According to a Schedule 13G filed with the SEC on February 16, 2021, by Light Street Capital Management, LLC (“LSCM”), Glen Thomas Kacher and Light Street Mercury Master Fund, L.P. (“Mercury”). The business address for all is 525 University Avenue, Suite 300, Palo Alto, CA 94301.

LSCM serves as investment adviser and general partner to each of Mercury and Light Street Tungsten Master Fund, L.P. (“Tungsten), both exempted limited partnerships in the Cayman Islands. In such capacity, LSCM exercises voting and investment power over the shares held in the accounts for each of Mercury and Tungsten. Mr. Kacher is the Chief Investment Officer of LSCM. Each of LSCM and Mr. Kacher may be deemed the beneficial owner of 2,330,274 Shares. This amount consists of: (A) 2,105,274 shares held for the account of Mercury; and (B) 225,000 shares held for the account of Tungsten.


(4)

According to a Schedule 13G filed with the SEC on February 16, 2021, by Integrated Holding Group LP, Integrated Core Strategies (US) LLC, ICS Opportunities, Ltd., Millennium International Management LP, Millennium Management LLC, Millennium Group Management LLC and Israel A. Englander. The business address for all is 666 Fifth Avenue, New York, NY 10103.

Integrated Core Strategies (US) LLC, a Delaware limited liability company (“Integrated Core Strategies”), beneficially owned 1,334,123 shares of the Issuer’s Class A Common Stock as a result of holding 1,334,119 of the Issuer’s Class A Common Stock and 4 of the Issuer’s units; and ICS Opportunities, Ltd., an exempted company organized under the laws of the Cayman Islands (“ICS Opportunities”), beneficially owned 776,750 shares of the Issuer’s Class A Common Stock as a result of holding 776,750 of the Issuer’s units, which together with the shares of the Issuer’s Class A Common Stock beneficially owned by Integrated Core Strategies represented 2,110,873 shares of the Issuer’s Class A Common Stock or 7.0% of the Issuer’s Class A Common Stock outstanding.

Millennium International Management LP, a Delaware limited partnership (“Millennium International Management”), is the investment manager to ICS Opportunities and may be deemed to have shared voting control and investment discretion over securities owned by ICS Opportunities.

Millennium Management LLC, a Delaware limited liability company (“Millennium Management”), is the general partner of the managing member of Integrated Core Strategies and may be deemed to have shared voting control and investment discretion over securities owned by Integrated Core Strategies. Millennium Management is also the general partner of the 100% owner of ICS Opportunities and may also be deemed to have shared voting control and investment discretion over securities owned by ICS Opportunities.

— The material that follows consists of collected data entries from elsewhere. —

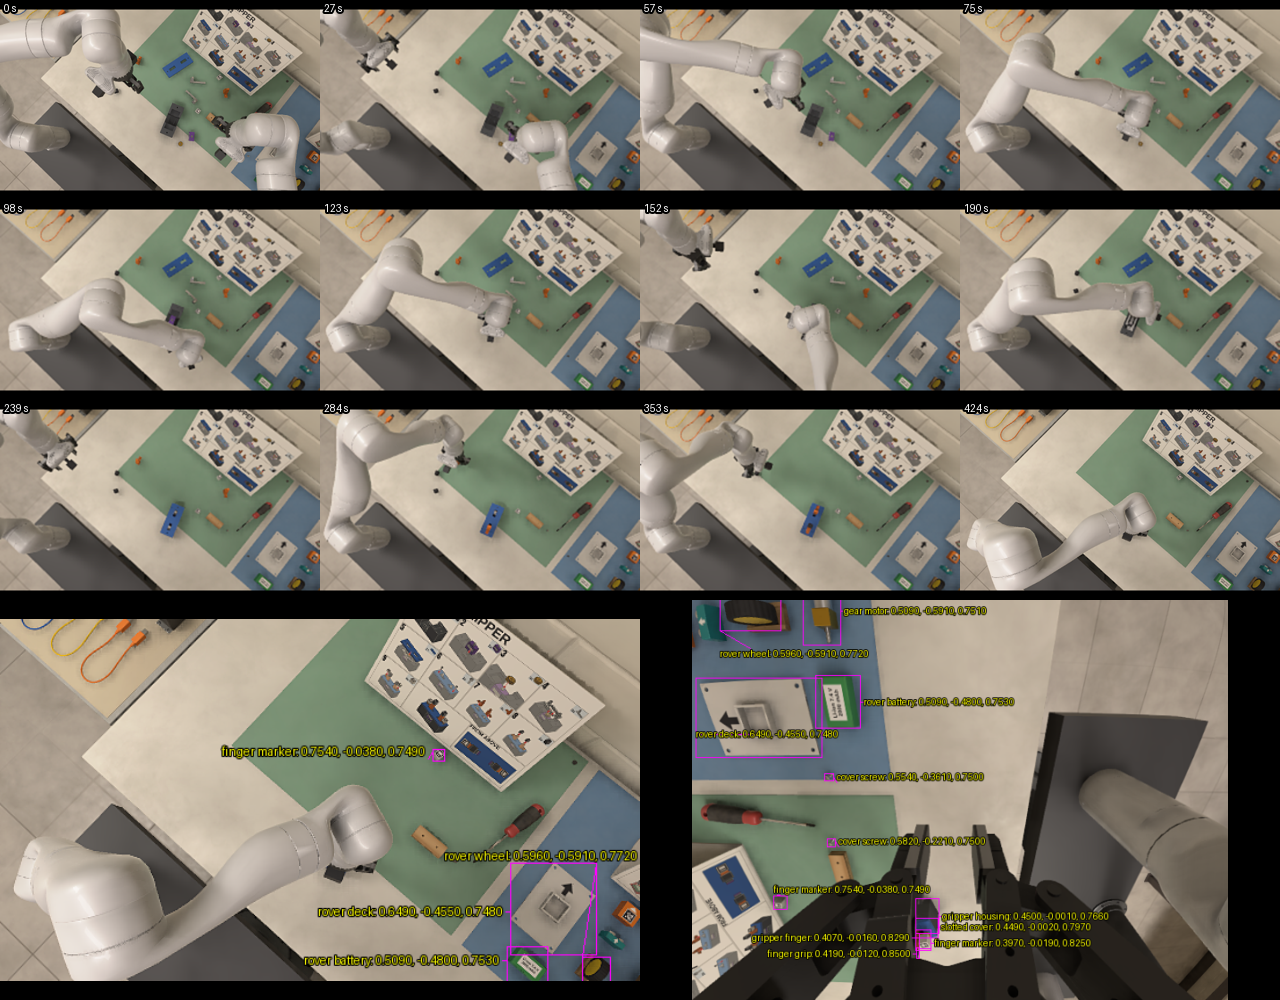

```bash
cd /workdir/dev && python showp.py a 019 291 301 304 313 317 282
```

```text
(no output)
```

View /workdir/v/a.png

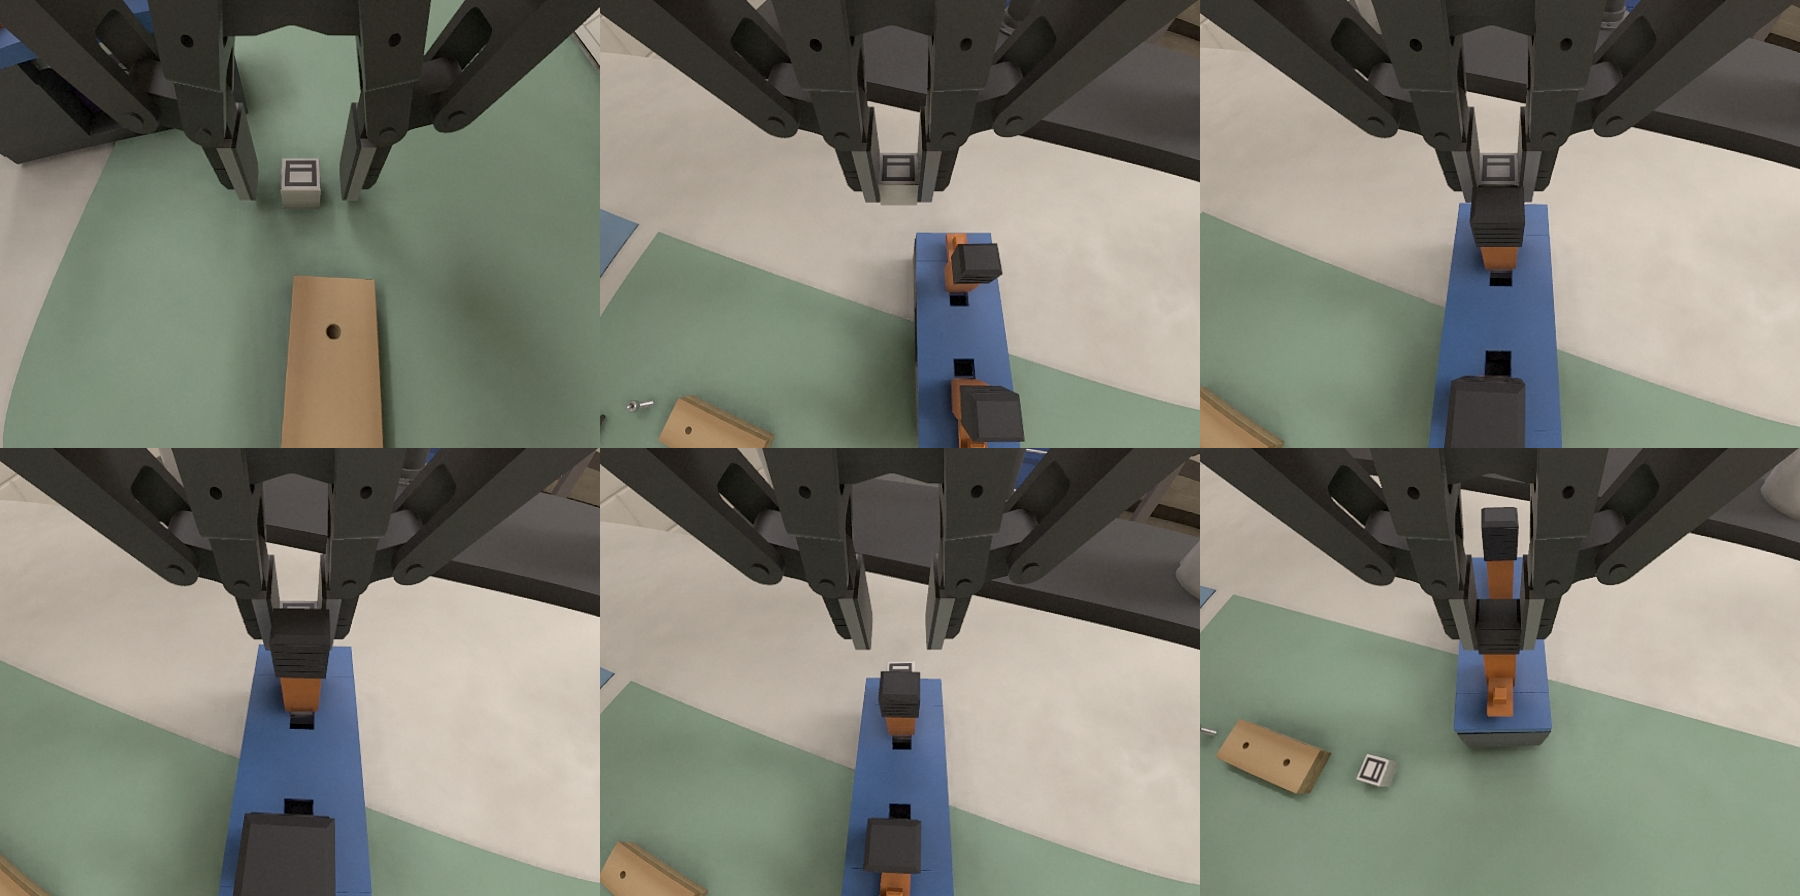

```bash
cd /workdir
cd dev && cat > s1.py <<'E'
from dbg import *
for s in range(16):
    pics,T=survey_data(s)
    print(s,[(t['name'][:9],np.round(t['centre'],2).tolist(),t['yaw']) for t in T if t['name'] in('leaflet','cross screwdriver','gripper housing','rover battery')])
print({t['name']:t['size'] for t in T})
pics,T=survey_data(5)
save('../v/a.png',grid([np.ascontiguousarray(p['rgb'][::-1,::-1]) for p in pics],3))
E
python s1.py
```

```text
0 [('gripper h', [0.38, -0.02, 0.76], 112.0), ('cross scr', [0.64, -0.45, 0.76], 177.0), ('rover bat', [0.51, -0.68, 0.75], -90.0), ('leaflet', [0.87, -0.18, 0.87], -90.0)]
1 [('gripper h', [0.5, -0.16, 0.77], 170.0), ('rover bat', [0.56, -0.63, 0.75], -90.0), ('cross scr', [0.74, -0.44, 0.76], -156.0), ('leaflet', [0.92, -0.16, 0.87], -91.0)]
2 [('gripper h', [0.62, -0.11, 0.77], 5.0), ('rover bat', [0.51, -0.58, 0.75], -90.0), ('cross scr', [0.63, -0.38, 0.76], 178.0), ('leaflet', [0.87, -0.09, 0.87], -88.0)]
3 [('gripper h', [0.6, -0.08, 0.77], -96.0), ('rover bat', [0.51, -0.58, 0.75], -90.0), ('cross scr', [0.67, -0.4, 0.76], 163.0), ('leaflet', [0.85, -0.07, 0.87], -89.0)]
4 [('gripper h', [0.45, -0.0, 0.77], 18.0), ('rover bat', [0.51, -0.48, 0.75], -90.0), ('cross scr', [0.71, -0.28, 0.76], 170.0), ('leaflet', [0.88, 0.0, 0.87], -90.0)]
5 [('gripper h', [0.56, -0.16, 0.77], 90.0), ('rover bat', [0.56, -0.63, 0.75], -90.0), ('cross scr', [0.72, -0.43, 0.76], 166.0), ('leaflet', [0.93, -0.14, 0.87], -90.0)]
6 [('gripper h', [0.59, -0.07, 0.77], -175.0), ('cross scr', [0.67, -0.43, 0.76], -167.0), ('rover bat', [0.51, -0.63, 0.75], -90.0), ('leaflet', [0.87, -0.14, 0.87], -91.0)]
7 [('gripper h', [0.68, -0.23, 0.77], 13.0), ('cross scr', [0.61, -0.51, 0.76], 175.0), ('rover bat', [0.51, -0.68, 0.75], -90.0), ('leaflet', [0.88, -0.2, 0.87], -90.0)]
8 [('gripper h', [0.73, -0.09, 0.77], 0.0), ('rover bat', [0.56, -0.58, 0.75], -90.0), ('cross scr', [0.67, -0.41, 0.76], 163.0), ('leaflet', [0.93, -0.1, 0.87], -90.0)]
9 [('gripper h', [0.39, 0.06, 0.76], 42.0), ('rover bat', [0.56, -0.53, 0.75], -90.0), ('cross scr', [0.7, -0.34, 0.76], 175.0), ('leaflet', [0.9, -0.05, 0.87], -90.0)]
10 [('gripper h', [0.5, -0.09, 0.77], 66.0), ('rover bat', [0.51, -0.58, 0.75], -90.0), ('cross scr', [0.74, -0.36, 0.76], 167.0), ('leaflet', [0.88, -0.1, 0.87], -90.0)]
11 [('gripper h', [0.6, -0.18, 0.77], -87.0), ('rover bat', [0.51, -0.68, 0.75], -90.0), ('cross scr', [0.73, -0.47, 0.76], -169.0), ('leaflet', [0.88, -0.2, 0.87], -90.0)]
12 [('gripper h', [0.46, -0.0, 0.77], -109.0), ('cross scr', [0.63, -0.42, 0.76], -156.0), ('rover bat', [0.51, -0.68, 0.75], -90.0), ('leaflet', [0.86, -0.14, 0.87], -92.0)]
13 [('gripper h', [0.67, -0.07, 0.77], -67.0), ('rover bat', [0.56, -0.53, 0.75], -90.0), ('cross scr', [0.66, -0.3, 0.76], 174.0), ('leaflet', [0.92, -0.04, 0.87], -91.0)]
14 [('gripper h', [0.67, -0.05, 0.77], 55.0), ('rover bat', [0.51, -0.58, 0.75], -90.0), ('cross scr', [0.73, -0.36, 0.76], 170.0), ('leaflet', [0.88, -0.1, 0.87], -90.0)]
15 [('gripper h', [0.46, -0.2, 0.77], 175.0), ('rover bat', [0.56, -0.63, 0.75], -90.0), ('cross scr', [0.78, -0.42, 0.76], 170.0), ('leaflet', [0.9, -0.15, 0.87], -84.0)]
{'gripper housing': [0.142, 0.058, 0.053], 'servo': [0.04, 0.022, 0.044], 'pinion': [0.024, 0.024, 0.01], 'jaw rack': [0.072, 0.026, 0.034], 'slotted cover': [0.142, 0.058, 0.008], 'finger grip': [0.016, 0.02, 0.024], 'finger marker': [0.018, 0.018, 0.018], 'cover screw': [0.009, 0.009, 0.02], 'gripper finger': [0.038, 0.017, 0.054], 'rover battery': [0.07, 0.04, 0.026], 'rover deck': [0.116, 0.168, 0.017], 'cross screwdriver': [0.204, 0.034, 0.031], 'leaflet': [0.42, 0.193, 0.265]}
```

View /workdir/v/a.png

Millennium Group Management LLC, a Delaware limited liability company (“Millennium Group Management”), is the managing member of Millennium Management and may also be deemed to have shared voting control and investment discretion over securities owned by Integrated Core Strategies. Millennium Group Management is also the general partner of Millennium International Management and may also be deemed to have shared voting control and investment discretion over securities owned by ICS Opportunities.

The managing member of Millennium Group Management is a trust of which Israel A. Englander, a United States citizen (“Mr. Englander”), currently serves as the sole voting trustee. Therefore, Mr. Englander may also be deemed to have shared voting control and investment discretion over securities owned by Integrated Core Strategies and ICS Opportunities.

(5)X-icity Holdings Corporation is the record holder of the shares reported herein. R. Gerard Salemme and Randy Russell are shareholders of Pendrell, the corporate parent of X-icity Holdings Corporation, and may be entitled to distributions of securities held by Pendrell. Mr. McCaw is the Co-CEO of Pendrell. Mr. McCaw shares voting and investment discretion with respect to the common stock held of record by Pendrell. Mr. McCaw disclaims any beneficial ownership of any shares held by Pendrell.

The table above does not include the shares of common stock underlying the placement warrants held or to be held by our sponsor because these securities are not exercisable within 60 days of this report.

Changes in Control

Not applicable.


Item 13. Certain Relationships and Related Transactions, and Director Independence.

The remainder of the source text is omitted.